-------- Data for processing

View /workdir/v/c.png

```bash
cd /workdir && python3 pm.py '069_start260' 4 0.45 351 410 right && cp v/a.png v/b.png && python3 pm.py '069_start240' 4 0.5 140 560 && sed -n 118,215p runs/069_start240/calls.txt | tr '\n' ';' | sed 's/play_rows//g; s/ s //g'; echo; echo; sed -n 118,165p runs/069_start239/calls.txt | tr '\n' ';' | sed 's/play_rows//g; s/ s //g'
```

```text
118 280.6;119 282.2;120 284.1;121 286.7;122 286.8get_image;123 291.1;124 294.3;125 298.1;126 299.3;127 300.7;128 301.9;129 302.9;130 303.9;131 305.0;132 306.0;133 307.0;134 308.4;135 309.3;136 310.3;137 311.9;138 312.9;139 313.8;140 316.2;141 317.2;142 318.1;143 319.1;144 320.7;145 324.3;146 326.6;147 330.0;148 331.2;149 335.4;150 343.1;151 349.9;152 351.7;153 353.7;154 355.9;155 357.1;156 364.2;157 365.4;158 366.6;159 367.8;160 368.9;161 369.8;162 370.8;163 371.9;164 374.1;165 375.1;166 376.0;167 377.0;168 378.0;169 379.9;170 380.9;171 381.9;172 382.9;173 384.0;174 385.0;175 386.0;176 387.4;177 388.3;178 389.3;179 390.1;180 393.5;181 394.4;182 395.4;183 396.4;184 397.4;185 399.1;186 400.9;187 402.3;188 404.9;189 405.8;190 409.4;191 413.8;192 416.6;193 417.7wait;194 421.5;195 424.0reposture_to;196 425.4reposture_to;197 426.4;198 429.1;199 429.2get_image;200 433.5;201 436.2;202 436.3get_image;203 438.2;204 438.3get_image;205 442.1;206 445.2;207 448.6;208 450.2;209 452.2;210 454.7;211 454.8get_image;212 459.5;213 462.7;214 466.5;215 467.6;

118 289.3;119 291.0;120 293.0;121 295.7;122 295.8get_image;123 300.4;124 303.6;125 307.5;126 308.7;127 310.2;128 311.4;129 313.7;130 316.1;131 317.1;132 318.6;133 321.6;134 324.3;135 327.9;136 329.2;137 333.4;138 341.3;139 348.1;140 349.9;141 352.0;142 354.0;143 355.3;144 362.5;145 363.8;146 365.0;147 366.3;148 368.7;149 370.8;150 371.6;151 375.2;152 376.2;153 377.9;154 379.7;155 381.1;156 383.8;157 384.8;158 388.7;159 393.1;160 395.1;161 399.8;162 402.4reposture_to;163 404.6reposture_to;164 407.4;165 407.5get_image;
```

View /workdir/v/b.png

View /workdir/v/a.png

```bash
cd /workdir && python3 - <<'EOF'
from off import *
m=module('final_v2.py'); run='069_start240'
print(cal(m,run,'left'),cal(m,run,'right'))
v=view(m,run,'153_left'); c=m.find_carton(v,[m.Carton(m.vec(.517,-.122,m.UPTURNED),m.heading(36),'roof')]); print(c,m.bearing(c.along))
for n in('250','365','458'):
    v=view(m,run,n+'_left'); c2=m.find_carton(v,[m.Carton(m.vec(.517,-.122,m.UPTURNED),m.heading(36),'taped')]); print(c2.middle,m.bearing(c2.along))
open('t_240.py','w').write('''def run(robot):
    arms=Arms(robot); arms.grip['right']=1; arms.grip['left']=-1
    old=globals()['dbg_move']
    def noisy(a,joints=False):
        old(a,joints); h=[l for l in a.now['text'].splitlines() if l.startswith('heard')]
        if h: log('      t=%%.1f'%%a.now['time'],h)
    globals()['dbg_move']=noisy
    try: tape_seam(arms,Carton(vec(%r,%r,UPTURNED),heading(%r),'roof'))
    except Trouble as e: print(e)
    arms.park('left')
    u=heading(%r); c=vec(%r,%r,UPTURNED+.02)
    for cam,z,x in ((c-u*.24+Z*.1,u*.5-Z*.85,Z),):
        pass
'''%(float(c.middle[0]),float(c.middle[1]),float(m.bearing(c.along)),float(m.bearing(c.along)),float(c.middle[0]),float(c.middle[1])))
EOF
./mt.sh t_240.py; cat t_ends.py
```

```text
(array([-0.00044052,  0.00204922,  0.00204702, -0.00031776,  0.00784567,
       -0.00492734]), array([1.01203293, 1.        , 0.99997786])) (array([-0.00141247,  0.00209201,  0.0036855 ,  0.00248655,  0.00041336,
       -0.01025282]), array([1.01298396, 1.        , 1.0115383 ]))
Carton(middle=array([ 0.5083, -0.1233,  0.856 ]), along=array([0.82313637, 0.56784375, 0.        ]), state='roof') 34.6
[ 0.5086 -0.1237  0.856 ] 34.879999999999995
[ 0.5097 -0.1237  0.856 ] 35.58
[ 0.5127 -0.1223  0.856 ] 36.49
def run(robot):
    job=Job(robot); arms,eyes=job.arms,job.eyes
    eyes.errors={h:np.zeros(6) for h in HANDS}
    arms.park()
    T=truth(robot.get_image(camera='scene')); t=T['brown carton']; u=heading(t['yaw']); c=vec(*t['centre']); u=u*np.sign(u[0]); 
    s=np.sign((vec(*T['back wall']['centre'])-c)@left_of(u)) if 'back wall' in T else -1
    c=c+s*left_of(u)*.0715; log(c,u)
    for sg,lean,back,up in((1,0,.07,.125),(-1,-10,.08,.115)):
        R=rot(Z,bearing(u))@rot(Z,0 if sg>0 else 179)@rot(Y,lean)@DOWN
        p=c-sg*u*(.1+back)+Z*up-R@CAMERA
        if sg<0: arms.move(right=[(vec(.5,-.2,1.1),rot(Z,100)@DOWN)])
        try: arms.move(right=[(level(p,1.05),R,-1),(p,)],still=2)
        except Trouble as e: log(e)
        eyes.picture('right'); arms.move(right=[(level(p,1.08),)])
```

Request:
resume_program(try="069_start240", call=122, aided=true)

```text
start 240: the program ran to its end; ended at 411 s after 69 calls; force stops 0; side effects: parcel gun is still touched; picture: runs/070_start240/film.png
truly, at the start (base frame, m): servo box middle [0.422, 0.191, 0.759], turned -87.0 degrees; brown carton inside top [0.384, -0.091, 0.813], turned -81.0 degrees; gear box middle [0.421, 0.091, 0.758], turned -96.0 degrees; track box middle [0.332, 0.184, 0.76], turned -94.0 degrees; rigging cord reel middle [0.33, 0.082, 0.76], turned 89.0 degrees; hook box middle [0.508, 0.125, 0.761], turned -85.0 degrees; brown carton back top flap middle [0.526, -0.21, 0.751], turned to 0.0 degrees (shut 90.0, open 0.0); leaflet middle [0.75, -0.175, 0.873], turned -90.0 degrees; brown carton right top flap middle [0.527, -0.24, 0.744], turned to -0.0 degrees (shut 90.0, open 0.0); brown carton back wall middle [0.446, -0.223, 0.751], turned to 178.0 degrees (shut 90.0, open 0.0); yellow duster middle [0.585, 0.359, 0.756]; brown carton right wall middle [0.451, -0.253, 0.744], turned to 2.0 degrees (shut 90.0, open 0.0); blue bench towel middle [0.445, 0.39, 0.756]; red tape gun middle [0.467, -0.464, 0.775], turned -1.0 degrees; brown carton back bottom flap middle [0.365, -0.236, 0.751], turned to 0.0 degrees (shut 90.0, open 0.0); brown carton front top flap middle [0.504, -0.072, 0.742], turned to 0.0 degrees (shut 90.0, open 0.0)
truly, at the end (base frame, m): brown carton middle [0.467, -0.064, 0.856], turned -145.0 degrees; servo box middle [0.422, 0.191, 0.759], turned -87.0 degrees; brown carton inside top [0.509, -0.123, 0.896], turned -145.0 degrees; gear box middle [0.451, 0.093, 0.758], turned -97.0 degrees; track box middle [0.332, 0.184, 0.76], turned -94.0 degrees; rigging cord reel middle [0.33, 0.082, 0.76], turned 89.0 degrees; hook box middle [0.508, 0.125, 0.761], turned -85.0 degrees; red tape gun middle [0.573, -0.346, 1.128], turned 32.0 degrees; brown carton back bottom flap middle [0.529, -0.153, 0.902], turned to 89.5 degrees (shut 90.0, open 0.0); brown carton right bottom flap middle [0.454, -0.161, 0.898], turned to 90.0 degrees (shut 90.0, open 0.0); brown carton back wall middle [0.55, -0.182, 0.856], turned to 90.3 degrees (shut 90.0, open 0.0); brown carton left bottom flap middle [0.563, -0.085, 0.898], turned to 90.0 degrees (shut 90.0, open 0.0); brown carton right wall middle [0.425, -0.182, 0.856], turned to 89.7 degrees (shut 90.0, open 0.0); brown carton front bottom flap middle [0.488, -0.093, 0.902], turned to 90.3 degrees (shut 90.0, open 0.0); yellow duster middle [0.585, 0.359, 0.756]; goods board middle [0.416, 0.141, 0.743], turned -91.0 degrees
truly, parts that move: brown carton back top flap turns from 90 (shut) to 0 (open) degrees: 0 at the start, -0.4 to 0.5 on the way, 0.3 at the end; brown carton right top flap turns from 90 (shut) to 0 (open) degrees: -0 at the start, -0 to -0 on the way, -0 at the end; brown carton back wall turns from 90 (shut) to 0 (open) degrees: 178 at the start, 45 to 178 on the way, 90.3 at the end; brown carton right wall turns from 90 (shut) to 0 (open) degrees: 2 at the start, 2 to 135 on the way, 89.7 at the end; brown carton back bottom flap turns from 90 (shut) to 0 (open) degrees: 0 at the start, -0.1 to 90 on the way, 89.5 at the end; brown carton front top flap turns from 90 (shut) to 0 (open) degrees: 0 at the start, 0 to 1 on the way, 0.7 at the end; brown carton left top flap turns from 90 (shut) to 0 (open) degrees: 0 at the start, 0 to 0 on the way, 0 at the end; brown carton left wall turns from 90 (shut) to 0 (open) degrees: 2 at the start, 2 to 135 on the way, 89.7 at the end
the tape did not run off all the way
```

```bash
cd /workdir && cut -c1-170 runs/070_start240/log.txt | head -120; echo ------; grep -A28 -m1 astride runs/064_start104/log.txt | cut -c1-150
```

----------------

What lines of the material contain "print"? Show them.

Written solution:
print(cal(m,run,'left'),cal(m,run,'right'))
v=view(m,run,'153_left'); c=m.find_carton(v,[m.Carton(m.vec(.517,-.122,m.UPTURNED),m.heading(36),'roof')]); print(c,m.bearing(c.along))
    v=view(m,run,n+'_left'); c2=m.find_carton(v,[m.Carton(m.vec(.517,-.122,m.UPTURNED),m.heading(36),'taped')]); print(c2.middle,m.bearing(c2.along))
    except Trouble as e: print(e)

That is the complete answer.